Disease, hypothermia, malnutrition, and avalanches thinned the herd; only about 30,000 actually made it. The Klondike Gold Rush yielded 75 tons of gold equal to about $1 billion by today’s standards. Most left empty handed, but others became wildly wealthy. In the summer of 1899, prospectors discovered gold on the beaches of Nome, Alaska, drawing thousands of gold bugs away from the Klondike.

And from stocking up on gold to abandoning it.
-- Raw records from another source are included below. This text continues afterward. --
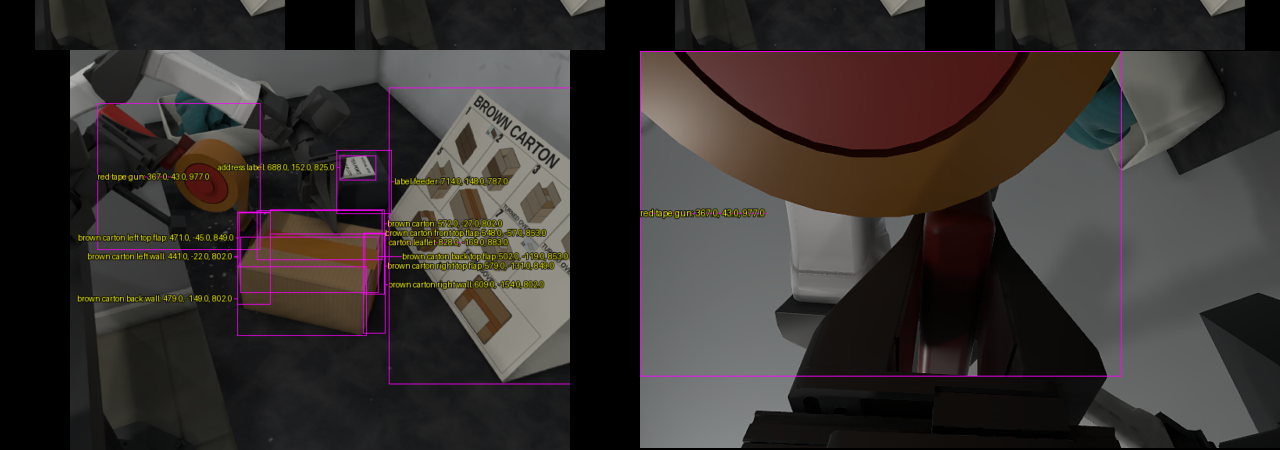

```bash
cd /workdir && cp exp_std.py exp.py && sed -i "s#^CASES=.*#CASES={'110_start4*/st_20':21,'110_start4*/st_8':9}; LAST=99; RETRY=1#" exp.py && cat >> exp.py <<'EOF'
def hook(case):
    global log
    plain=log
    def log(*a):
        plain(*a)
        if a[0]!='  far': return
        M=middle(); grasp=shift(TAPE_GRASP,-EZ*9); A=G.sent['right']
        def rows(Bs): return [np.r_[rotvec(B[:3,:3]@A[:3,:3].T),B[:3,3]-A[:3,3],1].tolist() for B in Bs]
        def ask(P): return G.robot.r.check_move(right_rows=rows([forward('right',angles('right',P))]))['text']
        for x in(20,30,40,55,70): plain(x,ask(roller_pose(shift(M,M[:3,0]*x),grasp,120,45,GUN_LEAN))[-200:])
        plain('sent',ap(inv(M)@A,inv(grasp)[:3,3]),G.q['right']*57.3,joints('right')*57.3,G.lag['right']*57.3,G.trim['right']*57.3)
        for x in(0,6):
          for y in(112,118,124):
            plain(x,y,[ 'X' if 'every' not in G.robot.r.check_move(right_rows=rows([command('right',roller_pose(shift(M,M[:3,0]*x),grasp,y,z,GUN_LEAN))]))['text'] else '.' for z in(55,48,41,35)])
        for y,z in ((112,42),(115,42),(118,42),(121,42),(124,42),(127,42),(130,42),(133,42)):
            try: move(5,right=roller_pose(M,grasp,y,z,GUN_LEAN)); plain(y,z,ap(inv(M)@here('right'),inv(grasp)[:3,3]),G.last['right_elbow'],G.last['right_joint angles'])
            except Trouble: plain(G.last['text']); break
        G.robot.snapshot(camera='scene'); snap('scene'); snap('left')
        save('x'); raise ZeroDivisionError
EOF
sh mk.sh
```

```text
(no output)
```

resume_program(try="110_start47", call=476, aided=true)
August 15th marks 50 years since President Richard Nixon completed the United States’ break from the gold standard by ending foreign investors’ ability to convert dollars to gold in 1971.

NIXON: We must protect the position of the American dollar as a pillar of monetary stability around the world...

The United States had been on the gold standard since 1879. Under that standard, the U.S. dollar correlated to a certain amount of actual gold.

The gold standard had been on its way out for decades. In the 1930s, the U.S. government under President Franklin Delano Roosevelt stopped redeeming federal reserve notes—that is, dollar bills—for gold coins.

NEWSREEL: A bank holiday in effect two days after FDR’s inauguration was the first measure to halt the drift toward economic chaos that had begun with the Great Depression of ‘29. One immediate result: Not enough ready money to go around, as if there ever was!

In the late 1960s and early 1970s, the United States printed a lot of money. That weakened the purchasing power of the dollar, and foreign banks and private investors began to cash in their U.S. dollars for gold coins. But, Nixon put a stop to that.

NIXON: I have directed the Secretary of the Treasury to take the action necessary to defend the dollar against the speculators. I have directed Secretary Connolly to suspend temporarily the convertibility of the dollar into gold or other Reserve assets…

Today, the United States follows a fiat system, meaning the dollar isn’t backed by any actual commodity.

In 2019, Federal Reserve Chairman Jerome Powell answered a congresswoman who asked if he thought the country should return to the gold standard. Short answer? No.

POWELL: You’ve assigned us the job of two direct, real economy objectives: maximum employment, stable prices. If you assigned us, “Stabilize the price of gold,” monetary policy could do that, but the other things would fluctuate…

All that glitters is certainly not gold. Today, no currency in the world uses the gold standard.


That’s this week’s History Book. I’m Katie Gaultney.

WORLD Radio transcripts are created on a rush deadline. This text may not be in its final form and may be updated or revised in the future. Accuracy and availability may vary. The authoritative record of WORLD Radio programming is the audio record.